その日の晩、柳は近所のケーキ屋からラズベリーのムースを2つ買ってきて神那に贈った。

「バイク買えてよかったね。おめでとう」とぶっきらぼうな調子で柳がいうと、神那は珍しく驚いたような顔をして、柳の顔とケーキ屋の箱を見比べていた。
「どうしてそうまでしてバイクが欲しいの?」といつもぶつくさいっていた妹がそんな行動にでるとは思わなかったのだろう。

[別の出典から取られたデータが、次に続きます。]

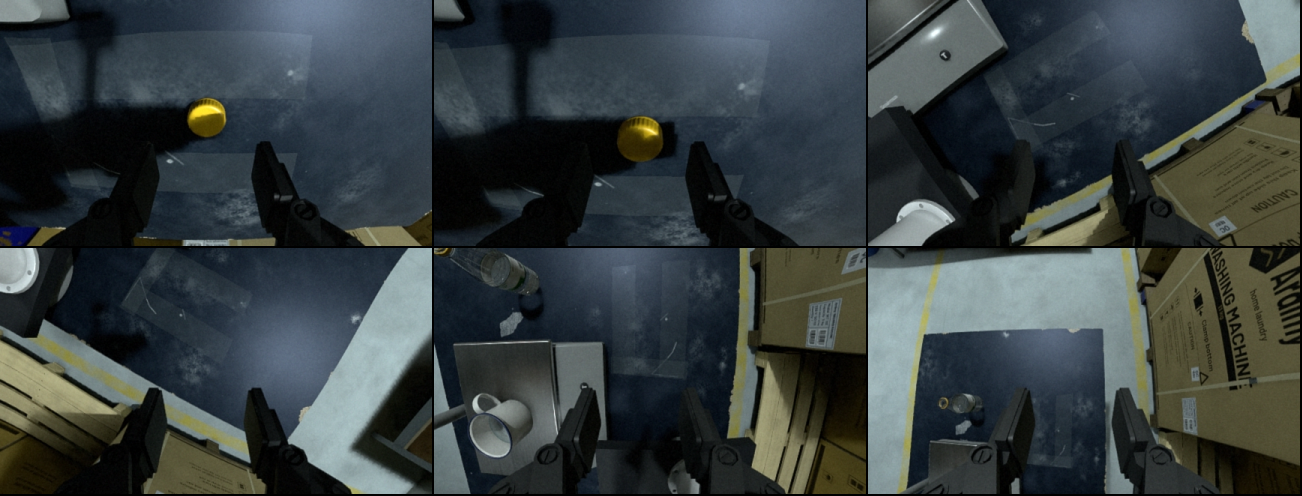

兄妹は揃って2階のベランダに出て、ケーキの箱を開けた。丸いドーム型をしたラズベリーのムースは表面を真っ赤なゼリーで覆われていて、夜の闇の中でもツヤツヤと輝いていた。

「うまそうだな」

神那はひょいとムースを手に取ると、スプーンも使わずにそのままかぶりついた。

「ねえ」

「何だ」

「このムースね」

「うん」

「神那のバイクに似てるんじゃあないかと思って買ってきたの」

神那は開きかけていた口を閉じてまじまじとムースを見つめていた。

「ほら、あそこ」

柳はベランダの柵から身を乗り出して、ガレージに停めてあるバイクを指差した。柳が示していたのは、バイクの燃料タンクだった。
ガンメタリックの赤で塗装されたタンクとラズベリーのムースを交互に指差しながら、柳は兄を見上げる。
神那はしばらくのあいだポカンと口を開けていたが、やがて「そう」と一言つぶやいた。それから目元を緩めて微笑んだかと思ったら、完全に相好を崩して大声で笑い出した。
珍しく大笑いする兄に、柳はそんなに可笑しいこといったかしら、と首を傾げたが、その柳の姿が更に神那の笑いを誘ったらしく、神那は目尻ににじむ涙を指先で拭っていた。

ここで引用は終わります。